‘Call Me By Your Name’ explores connection

Photo courtesy of Sony Pictures Classics

Emotion is scary. Permitting oneself to feel, knowing full well that the sensation is fleeting — that to feel joy, one must know sadness as well. To feel is to be vulnerable, and vulnerability is frightening. Still, people pine after profound emotion and rich connection with each other because the alternative is to numb oneself to the world.

In his newest film, “Call Me by Your Name,” Luca Guadagnino explores this idea as he follows Elio Perlman (Timothee Chalamet, “Lady Bird”), the 17-year-old son of an architecture professor, through one beautifully ephemeral summer in the 1980s.

Every summer, Elio spends his vacation in Italy with his father (Michael Stuhlbarg, “A Serious Man”), his mother (Amira Cassar, “The Forbidden Room”) and a grad student assisting in Mr. Perlman’s research.

The film opens on the onset of another such summer with Elio peering from his second story window of his father’s idyllic Italian manor as this summer’s grad student, Oliver (Armie Hammer, “The Man from U.N.C.L.E”), arrives exhausted from the US. Upon first meeting each other, Oliver asks Elio how he fills his summers, to which Elio dryly
replies that he waits for winter
to come.

Days, hours, minutes and days again pass between scenes as Elio circles around Oliver, at once intimidated and intrigued by the confident man who has entered his house. Elio fills his time reading, transcribing music, swimming, sunbathing, engaging in a casual fling with a local girl and all the while inching closer and closer to Oliver.

Guadagnino’s camera is as transient as the summer days: scenes blend into each other as Elio’s summer progresses in a tranquil reverie that few viewers may ever know. As the days ebb and flow, Elio finds himself grappling with feelings of attraction to Oliver.

He and Oliver orbit each other, each making cautious, shaky advances and testing each other’s waters for affirmation. Slowly, the two open up to each other and begin to develop a deep bond, both physically and emotionally.

Guadagnino’s intention is not necessarily to depict a strictly gay romance. Rather, he depicts how a deep, intimate connection can blossom between two individuals, who happen to be men, once they open themselves to each other.

Initially, Elio clearly fears his attraction to Oliver, masking it with a clumsy aloofness. He steels himself to his emotions, a numbness that is comforting. But, as time passes, Elio gives into his feelings. He allows himself the pleasure of being with Oliver, if only for the summer. He allows himself the jubilation of dancing through the streets of Bergamo with his lover even though he knows it will not last.

Oliver and Elio’s tender advances and embraces, their smiles and furtive glances are punctuated by Sufjan Stevens’s ethereal soundtrack. At once airy and haunting, Stevens’s songs reflect the transience of Oliver and Elio’s summer bliss while reflecting the permanence of the memories they will share.

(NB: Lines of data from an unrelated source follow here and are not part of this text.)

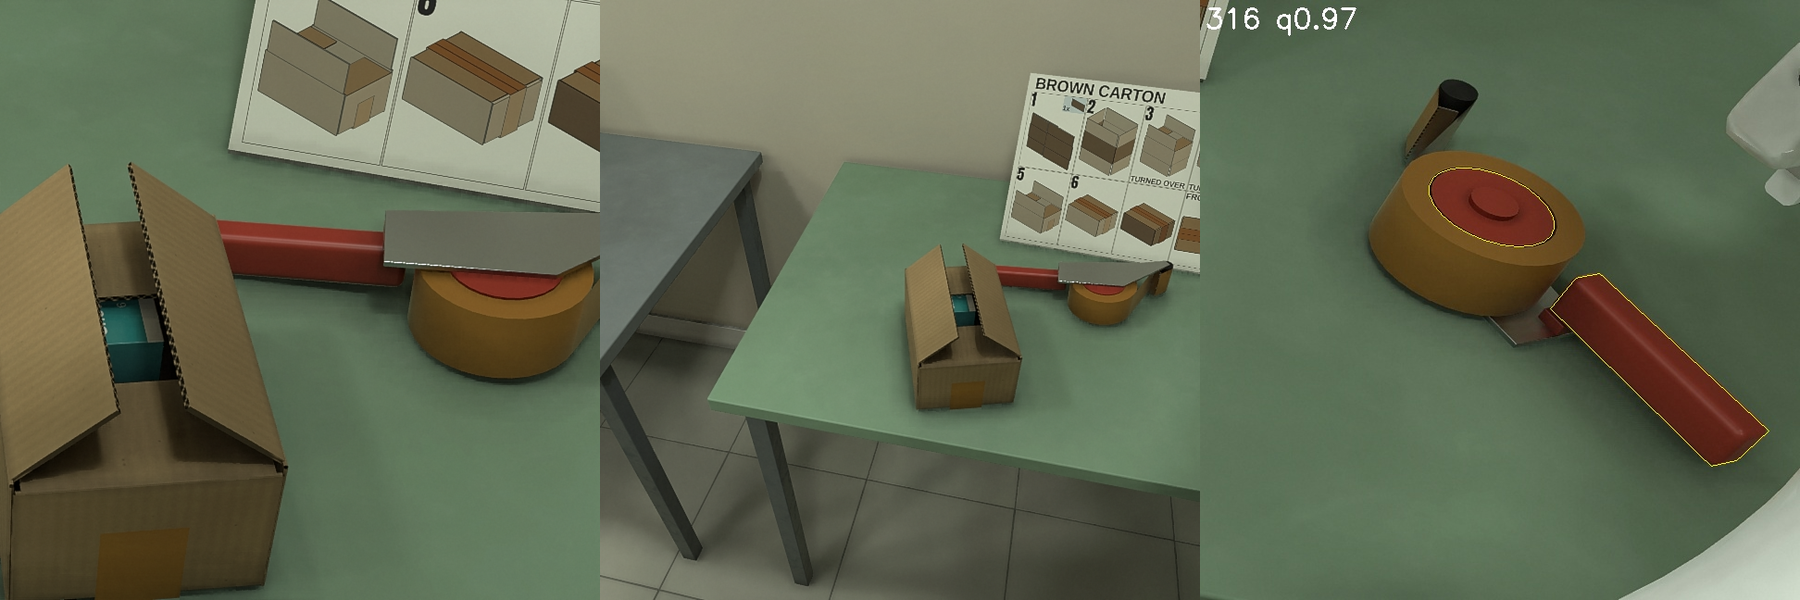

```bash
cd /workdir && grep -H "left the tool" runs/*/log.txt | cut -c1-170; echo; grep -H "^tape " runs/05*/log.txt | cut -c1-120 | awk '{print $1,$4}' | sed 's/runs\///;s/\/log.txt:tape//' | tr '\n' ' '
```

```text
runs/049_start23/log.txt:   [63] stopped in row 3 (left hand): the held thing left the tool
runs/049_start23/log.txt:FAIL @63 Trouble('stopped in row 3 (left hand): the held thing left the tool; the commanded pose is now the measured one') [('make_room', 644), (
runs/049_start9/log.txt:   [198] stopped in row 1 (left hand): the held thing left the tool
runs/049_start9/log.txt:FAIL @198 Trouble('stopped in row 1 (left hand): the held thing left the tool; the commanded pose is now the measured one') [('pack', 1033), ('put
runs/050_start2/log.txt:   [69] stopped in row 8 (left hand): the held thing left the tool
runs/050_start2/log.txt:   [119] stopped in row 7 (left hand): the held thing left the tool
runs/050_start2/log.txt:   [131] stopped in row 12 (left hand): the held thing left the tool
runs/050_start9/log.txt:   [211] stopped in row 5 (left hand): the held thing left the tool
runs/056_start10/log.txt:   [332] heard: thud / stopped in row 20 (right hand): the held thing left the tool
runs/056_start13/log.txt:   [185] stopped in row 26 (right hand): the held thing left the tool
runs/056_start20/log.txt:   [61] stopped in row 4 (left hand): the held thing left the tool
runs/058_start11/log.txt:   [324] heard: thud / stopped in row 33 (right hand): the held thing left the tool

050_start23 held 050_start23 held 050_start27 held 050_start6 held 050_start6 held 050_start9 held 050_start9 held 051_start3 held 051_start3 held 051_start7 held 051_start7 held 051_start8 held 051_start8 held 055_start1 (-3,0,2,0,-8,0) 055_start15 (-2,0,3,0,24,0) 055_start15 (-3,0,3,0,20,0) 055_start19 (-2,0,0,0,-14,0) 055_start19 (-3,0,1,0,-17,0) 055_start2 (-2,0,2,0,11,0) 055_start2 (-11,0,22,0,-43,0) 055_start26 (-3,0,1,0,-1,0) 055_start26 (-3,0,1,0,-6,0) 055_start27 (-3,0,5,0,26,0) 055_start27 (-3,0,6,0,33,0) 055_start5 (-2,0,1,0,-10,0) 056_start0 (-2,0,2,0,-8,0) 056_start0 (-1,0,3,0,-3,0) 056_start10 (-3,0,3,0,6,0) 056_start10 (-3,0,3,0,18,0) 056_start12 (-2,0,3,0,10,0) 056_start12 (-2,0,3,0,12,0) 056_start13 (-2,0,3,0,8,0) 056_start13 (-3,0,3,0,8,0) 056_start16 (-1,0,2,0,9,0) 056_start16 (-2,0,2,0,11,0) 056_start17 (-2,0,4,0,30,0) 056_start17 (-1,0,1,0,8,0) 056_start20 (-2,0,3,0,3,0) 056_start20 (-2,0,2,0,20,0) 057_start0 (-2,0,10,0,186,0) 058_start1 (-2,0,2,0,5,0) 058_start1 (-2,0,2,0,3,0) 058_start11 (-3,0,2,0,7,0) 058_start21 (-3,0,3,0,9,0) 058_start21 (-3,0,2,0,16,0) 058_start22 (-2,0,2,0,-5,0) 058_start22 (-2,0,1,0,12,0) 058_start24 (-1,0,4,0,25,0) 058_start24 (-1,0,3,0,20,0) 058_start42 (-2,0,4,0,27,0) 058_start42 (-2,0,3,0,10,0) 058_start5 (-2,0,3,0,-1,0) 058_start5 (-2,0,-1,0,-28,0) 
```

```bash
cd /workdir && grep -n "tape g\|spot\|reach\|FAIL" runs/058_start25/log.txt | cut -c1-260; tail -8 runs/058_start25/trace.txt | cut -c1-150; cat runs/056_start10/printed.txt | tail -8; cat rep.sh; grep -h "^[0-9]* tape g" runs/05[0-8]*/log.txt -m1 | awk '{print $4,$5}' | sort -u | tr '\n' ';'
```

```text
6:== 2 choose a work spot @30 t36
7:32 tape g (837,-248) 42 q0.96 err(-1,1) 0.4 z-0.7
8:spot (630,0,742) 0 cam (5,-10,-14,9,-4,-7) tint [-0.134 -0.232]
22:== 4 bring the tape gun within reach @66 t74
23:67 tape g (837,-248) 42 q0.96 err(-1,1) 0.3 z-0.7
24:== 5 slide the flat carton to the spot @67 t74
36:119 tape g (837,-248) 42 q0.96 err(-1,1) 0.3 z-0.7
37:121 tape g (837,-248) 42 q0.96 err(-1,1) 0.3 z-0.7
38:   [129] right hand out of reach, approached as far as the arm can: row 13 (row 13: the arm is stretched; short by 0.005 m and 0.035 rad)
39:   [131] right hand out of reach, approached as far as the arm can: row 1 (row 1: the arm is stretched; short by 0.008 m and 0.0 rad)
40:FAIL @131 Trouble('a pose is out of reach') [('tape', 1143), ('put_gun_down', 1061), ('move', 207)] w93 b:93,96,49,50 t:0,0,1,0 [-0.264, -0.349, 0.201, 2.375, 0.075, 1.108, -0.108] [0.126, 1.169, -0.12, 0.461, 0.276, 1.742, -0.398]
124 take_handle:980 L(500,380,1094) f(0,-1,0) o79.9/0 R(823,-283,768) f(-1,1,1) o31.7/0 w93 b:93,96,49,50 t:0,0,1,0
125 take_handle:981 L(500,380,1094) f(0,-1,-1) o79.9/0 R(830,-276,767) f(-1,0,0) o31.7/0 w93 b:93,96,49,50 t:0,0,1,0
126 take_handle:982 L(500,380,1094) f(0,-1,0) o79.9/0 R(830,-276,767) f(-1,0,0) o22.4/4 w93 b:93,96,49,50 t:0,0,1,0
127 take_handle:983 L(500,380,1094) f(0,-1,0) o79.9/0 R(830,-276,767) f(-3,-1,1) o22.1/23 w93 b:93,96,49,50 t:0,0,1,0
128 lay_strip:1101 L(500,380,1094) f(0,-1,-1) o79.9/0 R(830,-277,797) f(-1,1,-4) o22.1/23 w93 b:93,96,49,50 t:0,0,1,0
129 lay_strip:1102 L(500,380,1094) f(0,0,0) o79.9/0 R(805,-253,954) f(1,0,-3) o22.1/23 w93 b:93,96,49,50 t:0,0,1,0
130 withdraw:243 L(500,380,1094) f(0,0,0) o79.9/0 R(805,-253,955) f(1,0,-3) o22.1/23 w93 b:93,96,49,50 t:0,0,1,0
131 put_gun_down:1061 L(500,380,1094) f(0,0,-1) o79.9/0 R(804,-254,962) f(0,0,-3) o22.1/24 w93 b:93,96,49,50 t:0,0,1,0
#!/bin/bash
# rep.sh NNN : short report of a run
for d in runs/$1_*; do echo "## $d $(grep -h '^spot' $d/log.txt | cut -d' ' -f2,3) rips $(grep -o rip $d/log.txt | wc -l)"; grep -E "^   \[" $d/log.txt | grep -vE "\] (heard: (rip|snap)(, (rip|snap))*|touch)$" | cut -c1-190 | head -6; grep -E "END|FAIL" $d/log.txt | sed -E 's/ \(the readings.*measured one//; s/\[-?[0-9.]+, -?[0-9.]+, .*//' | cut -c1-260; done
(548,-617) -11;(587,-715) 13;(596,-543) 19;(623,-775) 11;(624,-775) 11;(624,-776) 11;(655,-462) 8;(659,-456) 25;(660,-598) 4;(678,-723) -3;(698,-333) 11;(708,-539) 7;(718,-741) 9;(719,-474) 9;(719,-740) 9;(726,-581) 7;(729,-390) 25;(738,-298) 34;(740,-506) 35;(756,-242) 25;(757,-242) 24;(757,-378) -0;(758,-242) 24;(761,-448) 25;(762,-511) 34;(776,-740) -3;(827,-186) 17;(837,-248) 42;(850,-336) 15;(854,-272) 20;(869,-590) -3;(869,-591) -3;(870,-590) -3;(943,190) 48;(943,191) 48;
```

Moreover, Guadagnino’s camera complements this euphoria well. The Italian countryside is painted by the perpetual gaze of a brilliant sun. Rich colors pop off the screen, convincing viewers that, for the time being at least, Elio is in a paradise.

Amidst the beauty, Stuhlbarg’s Mr. Perlman punctuates the leisure with explorations of Greco-Roman statues, commenting on how the male figures depicted dare viewers to desire them. Guadagnino, too, wants to evoke the desire of Elio and Oliver. He wants to goad viewers into desiring and experiencing the pleasure on the screen before them, as Elio and Oliver acquiesce to their lust for each other.

When the summer ends, as it must, it is bittersweet. For Elio, the winter that inevitably follows will no longer be so graciously welcomed. The reverie has ended, but both Elio and viewers are grateful to have experienced it while it still was.

In depicting the fleeting, dreamy quality of Elio’s summer, Guadagnino’s direction is remarkable, but he often seems so caught up in Elio’s environs that he forgets to reflect Elio’s own emotions through the camera.

In the tender moments between Oliver and Elio — when they make their first advances on each other, when they furtively lay hands on each other for the first time, when they impulsively, nervously, excitedly kiss in the seclusion of a small creek — the camera is stoic. To an extent, viewers can infer the tension and the energy in the air, but the movie would
affect viewers more intimately if the pleasure and pure adrenaline of a first love were better captured by Guadagnino’s otherwise capable eye.

Despite this shortcoming, “Call Me by Your Name” is potent enough to affect most audience members profoundly. In making this film, Guadagnino was clearly not interested in making a movie just about sexuality; rather, he wanted to immortalize the blissful pleasure of companionship: the kind of companionship that all viewers long to have, in whatever form it may take.